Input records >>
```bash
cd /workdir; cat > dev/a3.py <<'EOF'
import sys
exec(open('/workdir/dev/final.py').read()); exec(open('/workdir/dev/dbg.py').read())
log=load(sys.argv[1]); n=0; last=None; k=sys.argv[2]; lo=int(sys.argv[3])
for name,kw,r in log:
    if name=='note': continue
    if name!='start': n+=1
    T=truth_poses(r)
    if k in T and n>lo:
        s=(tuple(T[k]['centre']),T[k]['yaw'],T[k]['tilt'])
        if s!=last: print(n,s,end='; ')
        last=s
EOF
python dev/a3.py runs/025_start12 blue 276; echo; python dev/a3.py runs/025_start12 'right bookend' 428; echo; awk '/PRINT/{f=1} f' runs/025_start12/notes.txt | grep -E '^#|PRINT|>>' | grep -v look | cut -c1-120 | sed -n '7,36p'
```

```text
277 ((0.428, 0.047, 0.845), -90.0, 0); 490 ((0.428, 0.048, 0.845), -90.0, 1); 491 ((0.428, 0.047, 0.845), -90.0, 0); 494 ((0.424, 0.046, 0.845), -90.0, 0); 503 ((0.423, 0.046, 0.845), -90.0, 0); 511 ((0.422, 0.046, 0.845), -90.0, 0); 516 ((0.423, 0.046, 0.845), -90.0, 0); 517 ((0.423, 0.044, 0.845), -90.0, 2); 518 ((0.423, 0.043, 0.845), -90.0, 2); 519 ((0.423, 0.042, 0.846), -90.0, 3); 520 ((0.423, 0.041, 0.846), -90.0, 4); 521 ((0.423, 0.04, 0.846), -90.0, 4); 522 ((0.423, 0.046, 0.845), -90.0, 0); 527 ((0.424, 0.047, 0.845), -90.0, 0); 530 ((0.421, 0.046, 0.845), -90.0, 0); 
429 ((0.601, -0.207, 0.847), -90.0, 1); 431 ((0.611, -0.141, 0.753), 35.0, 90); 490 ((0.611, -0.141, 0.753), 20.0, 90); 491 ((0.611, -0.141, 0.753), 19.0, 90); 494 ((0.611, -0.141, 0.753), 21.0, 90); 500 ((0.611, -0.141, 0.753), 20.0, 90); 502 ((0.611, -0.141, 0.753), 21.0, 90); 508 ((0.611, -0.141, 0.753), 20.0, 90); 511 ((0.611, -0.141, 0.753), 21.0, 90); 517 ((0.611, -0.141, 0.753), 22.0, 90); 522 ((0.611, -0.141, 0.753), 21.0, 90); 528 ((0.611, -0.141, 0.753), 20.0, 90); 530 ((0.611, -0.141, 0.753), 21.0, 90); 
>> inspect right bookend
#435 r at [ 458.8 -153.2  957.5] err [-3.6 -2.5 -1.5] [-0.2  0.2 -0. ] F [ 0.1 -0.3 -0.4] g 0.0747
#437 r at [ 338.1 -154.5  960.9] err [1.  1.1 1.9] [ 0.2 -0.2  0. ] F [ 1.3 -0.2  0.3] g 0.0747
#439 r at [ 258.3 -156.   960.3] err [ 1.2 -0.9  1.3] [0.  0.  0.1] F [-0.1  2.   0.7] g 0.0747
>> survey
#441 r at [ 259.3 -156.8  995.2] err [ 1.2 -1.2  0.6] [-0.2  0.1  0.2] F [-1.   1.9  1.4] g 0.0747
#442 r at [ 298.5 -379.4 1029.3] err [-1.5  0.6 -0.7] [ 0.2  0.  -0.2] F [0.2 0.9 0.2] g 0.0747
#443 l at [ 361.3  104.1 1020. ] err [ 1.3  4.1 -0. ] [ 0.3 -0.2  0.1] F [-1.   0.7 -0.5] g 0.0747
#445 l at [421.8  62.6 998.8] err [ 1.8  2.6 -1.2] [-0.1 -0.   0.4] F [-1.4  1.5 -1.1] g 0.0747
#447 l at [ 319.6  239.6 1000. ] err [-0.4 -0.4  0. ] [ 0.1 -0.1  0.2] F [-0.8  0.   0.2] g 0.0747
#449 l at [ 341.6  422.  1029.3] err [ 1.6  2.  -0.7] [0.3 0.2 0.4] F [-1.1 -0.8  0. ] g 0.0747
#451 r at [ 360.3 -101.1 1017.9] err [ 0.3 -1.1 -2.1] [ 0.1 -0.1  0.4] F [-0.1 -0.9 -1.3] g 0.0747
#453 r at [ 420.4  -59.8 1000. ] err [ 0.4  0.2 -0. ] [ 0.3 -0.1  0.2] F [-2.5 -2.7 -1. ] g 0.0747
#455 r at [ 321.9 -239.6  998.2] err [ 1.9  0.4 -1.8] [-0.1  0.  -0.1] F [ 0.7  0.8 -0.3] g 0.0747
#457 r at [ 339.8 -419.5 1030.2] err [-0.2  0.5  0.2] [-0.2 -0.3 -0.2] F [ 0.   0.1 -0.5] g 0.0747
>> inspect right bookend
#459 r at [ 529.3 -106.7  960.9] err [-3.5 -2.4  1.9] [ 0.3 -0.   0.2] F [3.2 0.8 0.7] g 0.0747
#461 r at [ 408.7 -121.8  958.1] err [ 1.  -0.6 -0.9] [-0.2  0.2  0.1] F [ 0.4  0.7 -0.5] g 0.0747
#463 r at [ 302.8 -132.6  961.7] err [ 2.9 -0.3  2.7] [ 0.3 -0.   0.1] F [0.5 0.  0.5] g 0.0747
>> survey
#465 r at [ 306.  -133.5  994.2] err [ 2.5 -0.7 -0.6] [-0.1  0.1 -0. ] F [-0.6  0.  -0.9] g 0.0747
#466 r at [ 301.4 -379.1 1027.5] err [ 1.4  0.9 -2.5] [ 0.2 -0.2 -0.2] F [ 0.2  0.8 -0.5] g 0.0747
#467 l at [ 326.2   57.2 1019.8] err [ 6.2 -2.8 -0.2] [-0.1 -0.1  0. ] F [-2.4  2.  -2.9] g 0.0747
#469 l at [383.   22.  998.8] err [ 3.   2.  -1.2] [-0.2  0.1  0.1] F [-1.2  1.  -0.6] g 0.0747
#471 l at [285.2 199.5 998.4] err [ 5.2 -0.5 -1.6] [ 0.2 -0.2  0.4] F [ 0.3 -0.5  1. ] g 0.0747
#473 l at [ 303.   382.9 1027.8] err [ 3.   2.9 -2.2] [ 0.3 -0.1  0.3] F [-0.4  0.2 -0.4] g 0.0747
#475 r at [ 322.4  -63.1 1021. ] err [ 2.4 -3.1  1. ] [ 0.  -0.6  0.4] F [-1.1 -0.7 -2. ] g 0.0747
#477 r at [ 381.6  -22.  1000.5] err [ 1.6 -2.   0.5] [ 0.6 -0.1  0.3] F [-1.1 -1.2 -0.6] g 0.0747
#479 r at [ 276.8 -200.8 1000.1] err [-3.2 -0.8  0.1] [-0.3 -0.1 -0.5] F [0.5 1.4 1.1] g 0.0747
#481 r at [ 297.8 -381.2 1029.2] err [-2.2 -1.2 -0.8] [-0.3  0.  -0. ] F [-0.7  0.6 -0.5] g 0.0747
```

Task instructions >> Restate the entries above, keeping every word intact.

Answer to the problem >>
```bash
cd /workdir; cat > dev/a3.py <<'EOF'
import sys
exec(open('/workdir/dev/final.py').read()); exec(open('/workdir/dev/dbg.py').read())
log=load(sys.argv[1]); n=0; last=None; k=sys.argv[2]; lo=int(sys.argv[3])
for name,kw,r in log:
    if name=='note': continue
    if name!='start': n+=1
    T=truth_poses(r)
    if k in T and n>lo:
        s=(tuple(T[k]['centre']),T[k]['yaw'],T[k]['tilt'])
        if s!=last: print(n,s,end='; ')
        last=s
EOF
python dev/a3.py runs/025_start12 blue 276; echo; python dev/a3.py runs/025_start12 'right bookend' 428; echo; awk '/PRINT/{f=1} f' runs/025_start12/notes.txt | grep -E '^#|PRINT|>>' | grep -v look | cut -c1-120 | sed -n '7,36p'
```

```text
277 ((0.428, 0.047, 0.845), -90.0, 0); 490 ((0.428, 0.048, 0.845), -90.0, 1); 491 ((0.428, 0.047, 0.845), -90.0, 0); 494 ((0.424, 0.046, 0.845), -90.0, 0); 503 ((0.423, 0.046, 0.845), -90.0, 0); 511 ((0.422, 0.046, 0.845), -90.0, 0); 516 ((0.423, 0.046, 0.845), -90.0, 0); 517 ((0.423, 0.044, 0.845), -90.0, 2); 518 ((0.423, 0.043, 0.845), -90.0, 2); 519 ((0.423, 0.042, 0.846), -90.0, 3); 520 ((0.423, 0.041, 0.846), -90.0, 4); 521 ((0.423, 0.04, 0.846), -90.0, 4); 522 ((0.423, 0.046, 0.845), -90.0, 0); 527 ((0.424, 0.047, 0.845), -90.0, 0); 530 ((0.421, 0.046, 0.845), -90.0, 0); 
429 ((0.601, -0.207, 0.847), -90.0, 1); 431 ((0.611, -0.141, 0.753), 35.0, 90); 490 ((0.611, -0.141, 0.753), 20.0, 90); 491 ((0.611, -0.141, 0.753), 19.0, 90); 494 ((0.611, -0.141, 0.753), 21.0, 90); 500 ((0.611, -0.141, 0.753), 20.0, 90); 502 ((0.611, -0.141, 0.753), 21.0, 90); 508 ((0.611, -0.141, 0.753), 20.0, 90); 511 ((0.611, -0.141, 0.753), 21.0, 90); 517 ((0.611, -0.141, 0.753), 22.0, 90); 522 ((0.611, -0.141, 0.753), 21.0, 90); 528 ((0.611, -0.141, 0.753), 20.0, 90); 530 ((0.611, -0.141, 0.753), 21.0, 90); 
>> inspect right bookend
#435 r at [ 458.8 -153.2  957.5] err [-3.6 -2.5 -1.5] [-0.2  0.2 -0. ] F [ 0.1 -0.3 -0.4] g 0.0747
#437 r at [ 338.1 -154.5  960.9] err [1.  1.1 1.9] [ 0.2 -0.2  0. ] F [ 1.3 -0.2  0.3] g 0.0747
#439 r at [ 258.3 -156.   960.3] err [ 1.2 -0.9  1.3] [0.  0.  0.1] F [-0.1  2.   0.7] g 0.0747
>> survey
#441 r at [ 259.3 -156.8  995.2] err [ 1.2 -1.2  0.6] [-0.2  0.1  0.2] F [-1.   1.9  1.4] g 0.0747
#442 r at [ 298.5 -379.4 1029.3] err [-1.5  0.6 -0.7] [ 0.2  0.  -0.2] F [0.2 0.9 0.2] g 0.0747
#443 l at [ 361.3  104.1 1020. ] err [ 1.3  4.1 -0. ] [ 0.3 -0.2  0.1] F [-1.   0.7 -0.5] g 0.0747
#445 l at [421.8  62.6 998.8] err [ 1.8  2.6 -1.2] [-0.1 -0.   0.4] F [-1.4  1.5 -1.1] g 0.0747
#447 l at [ 319.6  239.6 1000. ] err [-0.4 -0.4  0. ] [ 0.1 -0.1  0.2] F [-0.8  0.   0.2] g 0.0747
#449 l at [ 341.6  422.  1029.3] err [ 1.6  2.  -0.7] [0.3 0.2 0.4] F [-1.1 -0.8  0. ] g 0.0747
#451 r at [ 360.3 -101.1 1017.9] err [ 0.3 -1.1 -2.1] [ 0.1 -0.1  0.4] F [-0.1 -0.9 -1.3] g 0.0747
#453 r at [ 420.4  -59.8 1000. ] err [ 0.4  0.2 -0. ] [ 0.3 -0.1  0.2] F [-2.5 -2.7 -1. ] g 0.0747
#455 r at [ 321.9 -239.6  998.2] err [ 1.9  0.4 -1.8] [-0.1  0.  -0.1] F [ 0.7  0.8 -0.3] g 0.0747
#457 r at [ 339.8 -419.5 1030.2] err [-0.2  0.5  0.2] [-0.2 -0.3 -0.2] F [ 0.   0.1 -0.5] g 0.0747
>> inspect right bookend
#459 r at [ 529.3 -106.7  960.9] err [-3.5 -2.4  1.9] [ 0.3 -0.   0.2] F [3.2 0.8 0.7] g 0.0747
#461 r at [ 408.7 -121.8  958.1] err [ 1.  -0.6 -0.9] [-0.2  0.2  0.1] F [ 0.4  0.7 -0.5] g 0.0747
#463 r at [ 302.8 -132.6  961.7] err [ 2.9 -0.3  2.7] [ 0.3 -0.   0.1] F [0.5 0.  0.5] g 0.0747
>> survey
#465 r at [ 306.  -133.5  994.2] err [ 2.5 -0.7 -0.6] [-0.1  0.1 -0. ] F [-0.6  0.  -0.9] g 0.0747
#466 r at [ 301.4 -379.1 1027.5] err [ 1.4  0.9 -2.5] [ 0.2 -0.2 -0.2] F [ 0.2  0.8 -0.5] g 0.0747
#467 l at [ 326.2   57.2 1019.8] err [ 6.2 -2.8 -0.2] [-0.1 -0.1  0. ] F [-2.4  2.  -2.9] g 0.0747
#469 l at [383.   22.  998.8] err [ 3.   2.  -1.2] [-0.2  0.1  0.1] F [-1.2  1.  -0.6] g 0.0747
#471 l at [285.2 199.5 998.4] err [ 5.2 -0.5 -1.6] [ 0.2 -0.2  0.4] F [ 0.3 -0.5  1. ] g 0.0747
#473 l at [ 303.   382.9 1027.8] err [ 3.   2.9 -2.2] [ 0.3 -0.1  0.3] F [-0.4  0.2 -0.4] g 0.0747
#475 r at [ 322.4  -63.1 1021. ] err [ 2.4 -3.1  1. ] [ 0.  -0.6  0.4] F [-1.1 -0.7 -2. ] g 0.0747
#477 r at [ 381.6  -22.  1000.5] err [ 1.6 -2.   0.5] [ 0.6 -0.1  0.3] F [-1.1 -1.2 -0.6] g 0.0747
#479 r at [ 276.8 -200.8 1000.1] err [-3.2 -0.8  0.1] [-0.3 -0.1 -0.5] F [0.5 1.4 1.1] g 0.0747
#481 r at [ 297.8 -381.2 1029.2] err [-2.2 -1.2 -0.8] [-0.3  0.  -0. ] F [-0.7  0.6 -0.5] g 0.0747
```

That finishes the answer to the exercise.